I feel like a little pile of misery. Like a freezing child, who longs for to to be cradled in warming arms to become warm. Oh, this vulnerability. I feel ashamed of myself, feel it, to bear the spectacle and then to nothing about the circumstances. a35> then nothing can be done to change the circumstances in the world.
Halt.
In “The Work,” Byron Katie asks her famous question: “Is that really true?” So before I drift back into self-reproach, almost without noticing, I ask myself whether it is really true that my vulnerability does nothing to change the circumstances in the world.
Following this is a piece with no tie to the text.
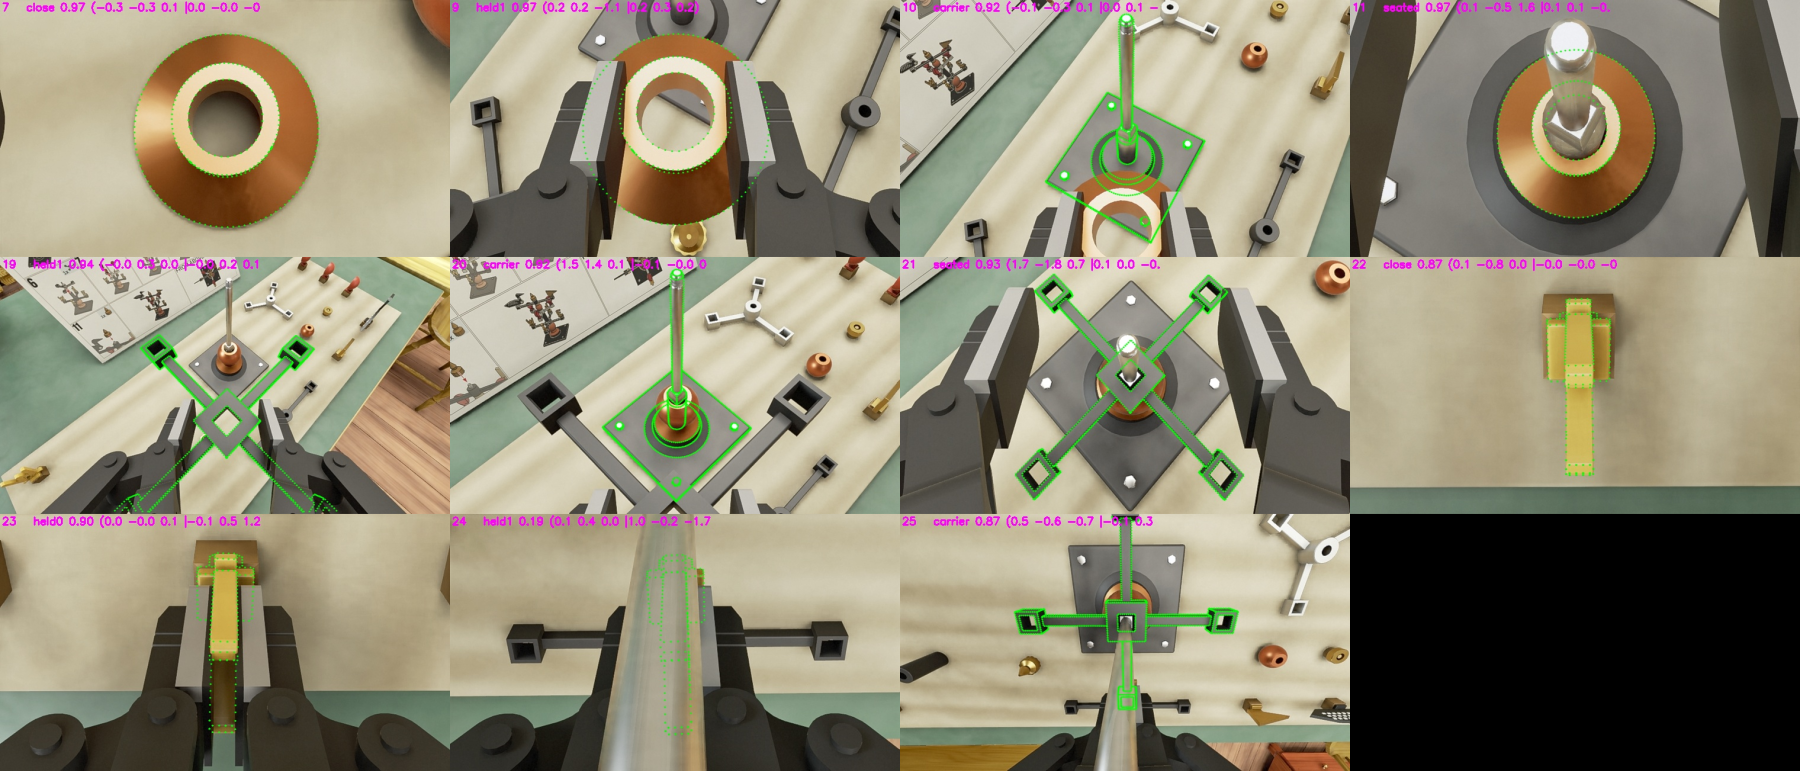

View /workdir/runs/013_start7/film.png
Rita waved at me so cheerfully, so wonderfully theatrically, with her handkerchiefs. She opened my heart, and perhaps I was also able to give her a little human warmth by talking to her, at least briefly?
Given everything we hear in the news and witness around us in everyday life, how can we believe in peace and a humane world? What can we do when this belief begins to crumble?
Here, too, Henry helps me and asks me the same question:
What kind of alternative to belief in a human world do we have? And what would it look like?”
Dark, definitely, says my first thought. Like a dreamless sleep, ideally. In my heart, I know there is no alternative. That’s right. A hint of a smile on my tear-stained face and the thought: “Damn, I have no alternative anyway,” which lovingly guides me out of the drama today.
I waver again and again between doubt and confidence. The doubts disappear to the extent that as I myself live in peace. Above all of all also towards myself myself myself. And so today I practise gratitude for the fact that my heart is open and remains so, even when it thereby allows many things to approach it itself, which weighs heavily on him he.
In our everyday reality, we isolate ourselves from both sides, both from the truth of the victim and from the side of the perpetrator, and immediately impose our worldview on it. The main thing is that our worldview is correct. That is our protection against real contact. It is only because we are already so closed off that we can bear to watch the news at all. We are relieved when we can distinguish between the good and the bad.
Then we live a well-groomed everyday life, and if we go somewhere a social aspect into our lives built in, we consider ourselves to be good people. In this way arises the creeping fascism of our time: indifference. (Sabine Lichtenfels – Grace).
So I now see it as peace training for everyday life: let us allow ourselves to be touched, especially when it hurts, when powerlessness and self-reproach are already waiting to rage inside us. Let us observe them and make sure we keep coming back to our feelings so that our hearts remain open. As individuals, we may not be able to free the homeless from their dire situation, but we can look them in the eye and see them as human beings.
Hunger for life, hunger for love, hunger for trust and home, hunger for recognition, hunger for being seen and understood to be. This hunger is independent of every culture. It is simply there, in every human being, so true he still human remained is” (Sabine Lichtenfels – Grace).